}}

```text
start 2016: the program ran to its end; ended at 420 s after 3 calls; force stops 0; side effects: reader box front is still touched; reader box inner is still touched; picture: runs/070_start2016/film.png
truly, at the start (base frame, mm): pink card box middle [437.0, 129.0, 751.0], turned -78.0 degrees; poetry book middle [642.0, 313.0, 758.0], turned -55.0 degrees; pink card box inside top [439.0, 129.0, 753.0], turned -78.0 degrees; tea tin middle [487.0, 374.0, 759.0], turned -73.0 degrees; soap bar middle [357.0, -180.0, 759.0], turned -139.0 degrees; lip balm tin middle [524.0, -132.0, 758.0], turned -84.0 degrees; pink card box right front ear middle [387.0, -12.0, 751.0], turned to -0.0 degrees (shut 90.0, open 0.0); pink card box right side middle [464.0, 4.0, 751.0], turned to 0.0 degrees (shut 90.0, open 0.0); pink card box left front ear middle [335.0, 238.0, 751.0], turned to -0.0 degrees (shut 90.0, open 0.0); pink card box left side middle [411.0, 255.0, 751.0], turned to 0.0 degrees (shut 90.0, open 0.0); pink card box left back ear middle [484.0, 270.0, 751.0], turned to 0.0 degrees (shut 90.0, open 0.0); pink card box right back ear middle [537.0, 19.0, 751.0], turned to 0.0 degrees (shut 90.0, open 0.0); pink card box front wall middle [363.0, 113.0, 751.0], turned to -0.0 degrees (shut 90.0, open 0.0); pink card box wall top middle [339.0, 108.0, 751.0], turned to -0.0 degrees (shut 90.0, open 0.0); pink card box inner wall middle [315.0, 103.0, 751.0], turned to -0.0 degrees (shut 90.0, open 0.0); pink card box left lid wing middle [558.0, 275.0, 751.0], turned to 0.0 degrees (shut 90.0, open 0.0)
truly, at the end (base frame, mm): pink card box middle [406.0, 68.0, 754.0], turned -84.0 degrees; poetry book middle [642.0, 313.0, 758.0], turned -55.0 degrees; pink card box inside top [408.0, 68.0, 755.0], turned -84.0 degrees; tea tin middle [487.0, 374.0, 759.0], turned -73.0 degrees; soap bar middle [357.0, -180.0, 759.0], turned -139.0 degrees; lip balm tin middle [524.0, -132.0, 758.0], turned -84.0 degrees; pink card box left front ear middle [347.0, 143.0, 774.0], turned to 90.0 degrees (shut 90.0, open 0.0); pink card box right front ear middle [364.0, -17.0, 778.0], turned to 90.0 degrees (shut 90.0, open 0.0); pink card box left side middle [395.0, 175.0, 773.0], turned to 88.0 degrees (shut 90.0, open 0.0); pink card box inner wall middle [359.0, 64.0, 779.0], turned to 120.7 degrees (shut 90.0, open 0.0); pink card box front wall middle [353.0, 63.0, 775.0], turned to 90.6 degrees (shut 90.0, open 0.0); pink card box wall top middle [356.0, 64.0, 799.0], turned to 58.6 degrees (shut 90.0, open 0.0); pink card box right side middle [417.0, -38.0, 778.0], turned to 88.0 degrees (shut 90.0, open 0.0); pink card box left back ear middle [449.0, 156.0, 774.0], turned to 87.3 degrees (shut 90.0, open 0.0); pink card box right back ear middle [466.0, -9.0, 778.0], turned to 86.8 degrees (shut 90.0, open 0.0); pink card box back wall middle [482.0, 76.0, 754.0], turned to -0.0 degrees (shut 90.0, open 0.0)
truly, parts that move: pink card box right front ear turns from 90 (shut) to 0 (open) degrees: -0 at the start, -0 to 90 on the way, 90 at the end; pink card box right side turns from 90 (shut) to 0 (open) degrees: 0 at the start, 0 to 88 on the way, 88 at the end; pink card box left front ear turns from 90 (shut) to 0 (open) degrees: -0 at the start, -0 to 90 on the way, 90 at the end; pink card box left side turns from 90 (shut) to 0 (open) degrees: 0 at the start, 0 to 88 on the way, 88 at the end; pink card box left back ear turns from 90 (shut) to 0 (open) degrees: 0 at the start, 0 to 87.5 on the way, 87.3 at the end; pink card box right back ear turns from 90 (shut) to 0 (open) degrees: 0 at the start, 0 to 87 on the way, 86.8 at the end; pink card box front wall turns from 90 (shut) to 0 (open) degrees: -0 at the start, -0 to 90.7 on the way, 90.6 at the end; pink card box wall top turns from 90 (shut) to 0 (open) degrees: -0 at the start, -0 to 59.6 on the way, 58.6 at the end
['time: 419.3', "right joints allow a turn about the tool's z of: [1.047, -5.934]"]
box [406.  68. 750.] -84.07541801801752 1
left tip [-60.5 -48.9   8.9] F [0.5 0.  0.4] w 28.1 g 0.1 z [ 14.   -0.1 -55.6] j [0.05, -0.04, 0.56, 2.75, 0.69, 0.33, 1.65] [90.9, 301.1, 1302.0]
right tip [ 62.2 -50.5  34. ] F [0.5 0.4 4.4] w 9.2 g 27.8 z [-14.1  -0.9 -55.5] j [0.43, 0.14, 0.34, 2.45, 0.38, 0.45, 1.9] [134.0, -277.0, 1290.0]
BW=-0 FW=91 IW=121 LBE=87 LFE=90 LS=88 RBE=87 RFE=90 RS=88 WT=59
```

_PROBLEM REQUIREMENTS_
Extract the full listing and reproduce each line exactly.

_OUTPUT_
}}

```text
start 2016: the program ran to its end; ended at 420 s after 3 calls; force stops 0; side effects: reader box front is still touched; reader box inner is still touched; picture: runs/070_start2016/film.png
truly, at the start (base frame, mm): pink card box middle [437.0, 129.0, 751.0], turned -78.0 degrees; poetry book middle [642.0, 313.0, 758.0], turned -55.0 degrees; pink card box inside top [439.0, 129.0, 753.0], turned -78.0 degrees; tea tin middle [487.0, 374.0, 759.0], turned -73.0 degrees; soap bar middle [357.0, -180.0, 759.0], turned -139.0 degrees; lip balm tin middle [524.0, -132.0, 758.0], turned -84.0 degrees; pink card box right front ear middle [387.0, -12.0, 751.0], turned to -0.0 degrees (shut 90.0, open 0.0); pink card box right side middle [464.0, 4.0, 751.0], turned to 0.0 degrees (shut 90.0, open 0.0); pink card box left front ear middle [335.0, 238.0, 751.0], turned to -0.0 degrees (shut 90.0, open 0.0); pink card box left side middle [411.0, 255.0, 751.0], turned to 0.0 degrees (shut 90.0, open 0.0); pink card box left back ear middle [484.0, 270.0, 751.0], turned to 0.0 degrees (shut 90.0, open 0.0); pink card box right back ear middle [537.0, 19.0, 751.0], turned to 0.0 degrees (shut 90.0, open 0.0); pink card box front wall middle [363.0, 113.0, 751.0], turned to -0.0 degrees (shut 90.0, open 0.0); pink card box wall top middle [339.0, 108.0, 751.0], turned to -0.0 degrees (shut 90.0, open 0.0); pink card box inner wall middle [315.0, 103.0, 751.0], turned to -0.0 degrees (shut 90.0, open 0.0); pink card box left lid wing middle [558.0, 275.0, 751.0], turned to 0.0 degrees (shut 90.0, open 0.0)
truly, at the end (base frame, mm): pink card box middle [406.0, 68.0, 754.0], turned -84.0 degrees; poetry book middle [642.0, 313.0, 758.0], turned -55.0 degrees; pink card box inside top [408.0, 68.0, 755.0], turned -84.0 degrees; tea tin middle [487.0, 374.0, 759.0], turned -73.0 degrees; soap bar middle [357.0, -180.0, 759.0], turned -139.0 degrees; lip balm tin middle [524.0, -132.0, 758.0], turned -84.0 degrees; pink card box left front ear middle [347.0, 143.0, 774.0], turned to 90.0 degrees (shut 90.0, open 0.0); pink card box right front ear middle [364.0, -17.0, 778.0], turned to 90.0 degrees (shut 90.0, open 0.0); pink card box left side middle [395.0, 175.0, 773.0], turned to 88.0 degrees (shut 90.0, open 0.0); pink card box inner wall middle [359.0, 64.0, 779.0], turned to 120.7 degrees (shut 90.0, open 0.0); pink card box front wall middle [353.0, 63.0, 775.0], turned to 90.6 degrees (shut 90.0, open 0.0); pink card box wall top middle [356.0, 64.0, 799.0], turned to 58.6 degrees (shut 90.0, open 0.0); pink card box right side middle [417.0, -38.0, 778.0], turned to 88.0 degrees (shut 90.0, open 0.0); pink card box left back ear middle [449.0, 156.0, 774.0], turned to 87.3 degrees (shut 90.0, open 0.0); pink card box right back ear middle [466.0, -9.0, 778.0], turned to 86.8 degrees (shut 90.0, open 0.0); pink card box back wall middle [482.0, 76.0, 754.0], turned to -0.0 degrees (shut 90.0, open 0.0)
truly, parts that move: pink card box right front ear turns from 90 (shut) to 0 (open) degrees: -0 at the start, -0 to 90 on the way, 90 at the end; pink card box right side turns from 90 (shut) to 0 (open) degrees: 0 at the start, 0 to 88 on the way, 88 at the end; pink card box left front ear turns from 90 (shut) to 0 (open) degrees: -0 at the start, -0 to 90 on the way, 90 at the end; pink card box left side turns from 90 (shut) to 0 (open) degrees: 0 at the start, 0 to 88 on the way, 88 at the end; pink card box left back ear turns from 90 (shut) to 0 (open) degrees: 0 at the start, 0 to 87.5 on the way, 87.3 at the end; pink card box right back ear turns from 90 (shut) to 0 (open) degrees: 0 at the start, 0 to 87 on the way, 86.8 at the end; pink card box front wall turns from 90 (shut) to 0 (open) degrees: -0 at the start, -0 to 90.7 on the way, 90.6 at the end; pink card box wall top turns from 90 (shut) to 0 (open) degrees: -0 at the start, -0 to 59.6 on the way, 58.6 at the end
['time: 419.3', "right joints allow a turn about the tool's z of: [1.047, -5.934]"]
box [406.  68. 750.] -84.07541801801752 1
left tip [-60.5 -48.9   8.9] F [0.5 0.  0.4] w 28.1 g 0.1 z [ 14.   -0.1 -55.6] j [0.05, -0.04, 0.56, 2.75, 0.69, 0.33, 1.65] [90.9, 301.1, 1302.0]
right tip [ 62.2 -50.5  34. ] F [0.5 0.4 4.4] w 9.2 g 27.8 z [-14.1  -0.9 -55.5] j [0.43, 0.14, 0.34, 2.45, 0.38, 0.45, 1.9] [134.0, -277.0, 1290.0]
BW=-0 FW=91 IW=121 LBE=87 LFE=90 LS=88 RBE=87 RFE=90 RS=88 WT=59
```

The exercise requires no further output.